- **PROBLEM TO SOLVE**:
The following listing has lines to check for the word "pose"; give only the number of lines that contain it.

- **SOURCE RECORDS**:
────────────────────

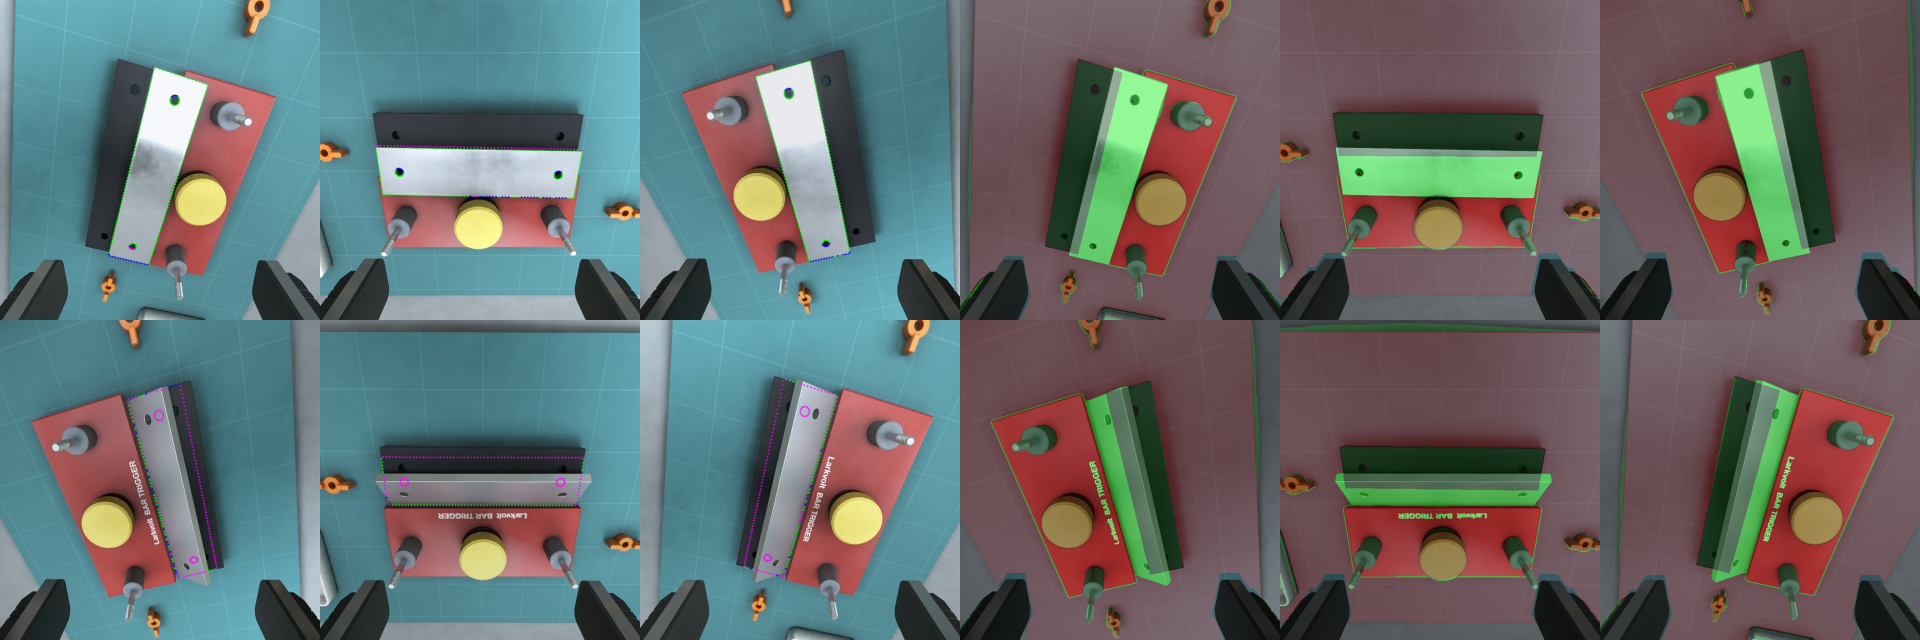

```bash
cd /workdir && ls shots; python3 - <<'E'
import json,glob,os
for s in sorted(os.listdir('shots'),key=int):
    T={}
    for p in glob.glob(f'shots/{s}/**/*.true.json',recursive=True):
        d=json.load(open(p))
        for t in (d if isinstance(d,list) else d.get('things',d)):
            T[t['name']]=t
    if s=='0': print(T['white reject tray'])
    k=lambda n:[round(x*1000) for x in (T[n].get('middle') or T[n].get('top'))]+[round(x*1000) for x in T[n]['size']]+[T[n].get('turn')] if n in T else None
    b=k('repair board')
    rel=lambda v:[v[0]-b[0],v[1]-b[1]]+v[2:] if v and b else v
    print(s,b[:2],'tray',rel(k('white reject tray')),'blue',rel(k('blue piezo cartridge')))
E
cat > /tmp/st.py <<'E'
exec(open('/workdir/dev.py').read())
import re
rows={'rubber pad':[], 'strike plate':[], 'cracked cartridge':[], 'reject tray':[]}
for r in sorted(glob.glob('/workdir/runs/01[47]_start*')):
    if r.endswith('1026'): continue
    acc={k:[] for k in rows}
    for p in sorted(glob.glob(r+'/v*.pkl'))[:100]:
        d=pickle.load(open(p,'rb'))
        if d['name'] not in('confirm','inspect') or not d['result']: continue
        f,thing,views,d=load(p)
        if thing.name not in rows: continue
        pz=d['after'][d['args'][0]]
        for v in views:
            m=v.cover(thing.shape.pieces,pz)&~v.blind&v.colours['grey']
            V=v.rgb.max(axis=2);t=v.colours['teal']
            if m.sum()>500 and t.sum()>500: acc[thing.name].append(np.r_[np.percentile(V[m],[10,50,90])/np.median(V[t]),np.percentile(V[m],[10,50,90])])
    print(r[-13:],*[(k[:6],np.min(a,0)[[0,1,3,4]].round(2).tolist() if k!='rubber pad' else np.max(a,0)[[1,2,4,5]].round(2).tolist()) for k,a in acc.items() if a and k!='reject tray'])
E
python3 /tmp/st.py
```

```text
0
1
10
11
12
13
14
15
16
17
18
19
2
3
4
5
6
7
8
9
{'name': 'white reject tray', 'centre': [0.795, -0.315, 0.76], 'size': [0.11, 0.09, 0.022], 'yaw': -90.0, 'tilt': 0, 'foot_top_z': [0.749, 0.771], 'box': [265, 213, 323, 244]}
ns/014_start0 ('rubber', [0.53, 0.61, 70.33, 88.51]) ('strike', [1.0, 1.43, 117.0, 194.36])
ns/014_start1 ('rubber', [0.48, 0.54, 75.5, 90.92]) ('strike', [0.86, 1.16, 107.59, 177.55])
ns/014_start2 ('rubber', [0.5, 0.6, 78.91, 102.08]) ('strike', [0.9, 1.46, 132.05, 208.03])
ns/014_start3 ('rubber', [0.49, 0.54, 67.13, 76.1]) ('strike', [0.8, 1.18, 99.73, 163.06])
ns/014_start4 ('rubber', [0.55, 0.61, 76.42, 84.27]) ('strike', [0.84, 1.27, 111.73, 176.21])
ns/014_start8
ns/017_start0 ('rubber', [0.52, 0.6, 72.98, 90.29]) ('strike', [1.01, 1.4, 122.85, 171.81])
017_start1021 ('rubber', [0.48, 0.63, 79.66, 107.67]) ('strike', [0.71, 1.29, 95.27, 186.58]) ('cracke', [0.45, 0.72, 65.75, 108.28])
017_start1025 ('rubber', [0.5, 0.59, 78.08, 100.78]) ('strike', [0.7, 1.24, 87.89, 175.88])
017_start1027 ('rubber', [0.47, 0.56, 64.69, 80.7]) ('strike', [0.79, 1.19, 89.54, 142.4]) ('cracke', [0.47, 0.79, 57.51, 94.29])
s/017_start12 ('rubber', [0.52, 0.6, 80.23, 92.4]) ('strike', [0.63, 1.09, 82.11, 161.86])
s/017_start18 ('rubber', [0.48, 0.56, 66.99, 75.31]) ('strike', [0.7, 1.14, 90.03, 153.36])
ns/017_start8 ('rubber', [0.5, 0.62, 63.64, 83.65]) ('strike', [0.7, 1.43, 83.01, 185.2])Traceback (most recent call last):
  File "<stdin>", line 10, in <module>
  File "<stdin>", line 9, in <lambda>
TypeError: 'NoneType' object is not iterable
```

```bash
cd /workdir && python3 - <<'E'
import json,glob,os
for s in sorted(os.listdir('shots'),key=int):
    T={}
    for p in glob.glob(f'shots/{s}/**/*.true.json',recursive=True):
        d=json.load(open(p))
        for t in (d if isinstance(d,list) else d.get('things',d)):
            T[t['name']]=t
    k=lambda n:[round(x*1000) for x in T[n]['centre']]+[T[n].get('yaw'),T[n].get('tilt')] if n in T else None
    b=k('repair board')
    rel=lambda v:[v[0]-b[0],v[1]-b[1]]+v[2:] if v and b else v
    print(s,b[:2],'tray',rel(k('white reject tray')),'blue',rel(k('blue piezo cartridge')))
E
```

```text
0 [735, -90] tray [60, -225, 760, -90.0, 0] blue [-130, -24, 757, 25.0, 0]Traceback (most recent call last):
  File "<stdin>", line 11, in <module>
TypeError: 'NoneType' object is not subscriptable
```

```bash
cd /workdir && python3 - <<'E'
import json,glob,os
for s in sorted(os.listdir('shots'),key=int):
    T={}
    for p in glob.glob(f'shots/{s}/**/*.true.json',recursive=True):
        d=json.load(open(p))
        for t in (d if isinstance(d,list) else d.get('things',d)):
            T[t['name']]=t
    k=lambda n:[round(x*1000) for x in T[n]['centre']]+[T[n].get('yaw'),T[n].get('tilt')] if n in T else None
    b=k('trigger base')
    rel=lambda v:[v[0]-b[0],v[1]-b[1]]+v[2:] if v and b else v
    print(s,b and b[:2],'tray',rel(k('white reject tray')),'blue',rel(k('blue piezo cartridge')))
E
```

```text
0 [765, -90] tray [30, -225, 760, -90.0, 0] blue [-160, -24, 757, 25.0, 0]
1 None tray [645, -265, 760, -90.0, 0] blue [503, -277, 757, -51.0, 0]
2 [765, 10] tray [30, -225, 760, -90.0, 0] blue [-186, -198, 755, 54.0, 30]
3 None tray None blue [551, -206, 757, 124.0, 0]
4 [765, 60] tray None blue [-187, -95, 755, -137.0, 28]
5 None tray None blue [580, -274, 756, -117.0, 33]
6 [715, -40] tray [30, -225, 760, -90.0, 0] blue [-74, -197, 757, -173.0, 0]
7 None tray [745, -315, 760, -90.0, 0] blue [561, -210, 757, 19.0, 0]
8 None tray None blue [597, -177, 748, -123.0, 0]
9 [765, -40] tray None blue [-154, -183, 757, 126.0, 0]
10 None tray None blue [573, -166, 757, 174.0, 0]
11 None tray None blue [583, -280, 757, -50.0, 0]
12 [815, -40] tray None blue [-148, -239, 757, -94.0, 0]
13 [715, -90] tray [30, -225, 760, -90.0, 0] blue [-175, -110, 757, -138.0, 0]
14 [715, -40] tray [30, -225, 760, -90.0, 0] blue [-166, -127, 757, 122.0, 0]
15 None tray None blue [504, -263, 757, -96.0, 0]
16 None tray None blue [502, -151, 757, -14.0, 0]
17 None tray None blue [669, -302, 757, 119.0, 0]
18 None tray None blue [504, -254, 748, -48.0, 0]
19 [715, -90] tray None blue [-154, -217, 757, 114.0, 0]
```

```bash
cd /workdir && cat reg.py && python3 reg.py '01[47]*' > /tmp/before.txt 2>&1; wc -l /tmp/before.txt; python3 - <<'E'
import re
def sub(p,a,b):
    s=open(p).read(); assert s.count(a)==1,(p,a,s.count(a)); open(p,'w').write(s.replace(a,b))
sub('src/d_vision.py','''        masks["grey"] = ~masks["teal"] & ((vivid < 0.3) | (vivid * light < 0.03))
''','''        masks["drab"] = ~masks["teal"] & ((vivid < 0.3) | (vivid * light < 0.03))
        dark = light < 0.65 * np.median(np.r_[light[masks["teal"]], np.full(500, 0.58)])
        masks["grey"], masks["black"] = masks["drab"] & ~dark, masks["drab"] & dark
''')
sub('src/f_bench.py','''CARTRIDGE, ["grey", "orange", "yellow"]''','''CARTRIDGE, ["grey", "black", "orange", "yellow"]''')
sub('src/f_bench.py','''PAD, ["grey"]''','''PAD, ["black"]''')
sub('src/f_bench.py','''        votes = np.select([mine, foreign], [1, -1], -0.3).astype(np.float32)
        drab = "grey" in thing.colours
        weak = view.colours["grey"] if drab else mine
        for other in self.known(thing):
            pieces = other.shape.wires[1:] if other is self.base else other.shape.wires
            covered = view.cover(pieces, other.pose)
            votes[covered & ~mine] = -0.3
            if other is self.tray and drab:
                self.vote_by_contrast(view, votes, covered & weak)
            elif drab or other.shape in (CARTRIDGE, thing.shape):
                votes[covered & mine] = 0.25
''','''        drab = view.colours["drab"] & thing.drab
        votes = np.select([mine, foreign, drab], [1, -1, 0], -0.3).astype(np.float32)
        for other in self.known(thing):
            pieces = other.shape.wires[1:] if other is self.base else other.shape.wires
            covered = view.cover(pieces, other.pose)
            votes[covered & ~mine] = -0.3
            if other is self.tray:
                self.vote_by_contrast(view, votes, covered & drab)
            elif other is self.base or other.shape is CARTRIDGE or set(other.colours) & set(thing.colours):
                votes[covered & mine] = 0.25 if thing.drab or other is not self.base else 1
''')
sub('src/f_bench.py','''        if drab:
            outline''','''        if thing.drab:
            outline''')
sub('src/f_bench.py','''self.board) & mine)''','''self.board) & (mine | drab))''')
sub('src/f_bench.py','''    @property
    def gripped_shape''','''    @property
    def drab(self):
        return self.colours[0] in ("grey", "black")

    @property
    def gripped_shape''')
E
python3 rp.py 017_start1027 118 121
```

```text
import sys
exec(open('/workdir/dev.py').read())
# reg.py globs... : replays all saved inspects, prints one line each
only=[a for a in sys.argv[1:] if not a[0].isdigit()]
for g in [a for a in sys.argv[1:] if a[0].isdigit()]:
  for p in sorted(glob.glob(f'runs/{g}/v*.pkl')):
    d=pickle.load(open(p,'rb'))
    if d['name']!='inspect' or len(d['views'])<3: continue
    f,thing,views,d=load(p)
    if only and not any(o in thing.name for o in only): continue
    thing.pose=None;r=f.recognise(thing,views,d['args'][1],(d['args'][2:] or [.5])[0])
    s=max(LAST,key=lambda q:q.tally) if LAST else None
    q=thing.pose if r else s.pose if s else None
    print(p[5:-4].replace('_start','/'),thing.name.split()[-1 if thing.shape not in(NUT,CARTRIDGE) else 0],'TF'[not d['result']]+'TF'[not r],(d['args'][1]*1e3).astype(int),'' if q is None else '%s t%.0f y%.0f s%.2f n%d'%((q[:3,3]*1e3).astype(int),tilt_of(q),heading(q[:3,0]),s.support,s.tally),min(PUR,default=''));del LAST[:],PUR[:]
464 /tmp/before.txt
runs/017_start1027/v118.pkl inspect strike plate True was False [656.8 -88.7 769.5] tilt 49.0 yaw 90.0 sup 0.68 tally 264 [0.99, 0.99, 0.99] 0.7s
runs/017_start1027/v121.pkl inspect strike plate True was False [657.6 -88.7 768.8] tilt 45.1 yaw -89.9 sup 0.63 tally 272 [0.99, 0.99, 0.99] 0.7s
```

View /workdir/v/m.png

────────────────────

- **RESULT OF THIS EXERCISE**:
4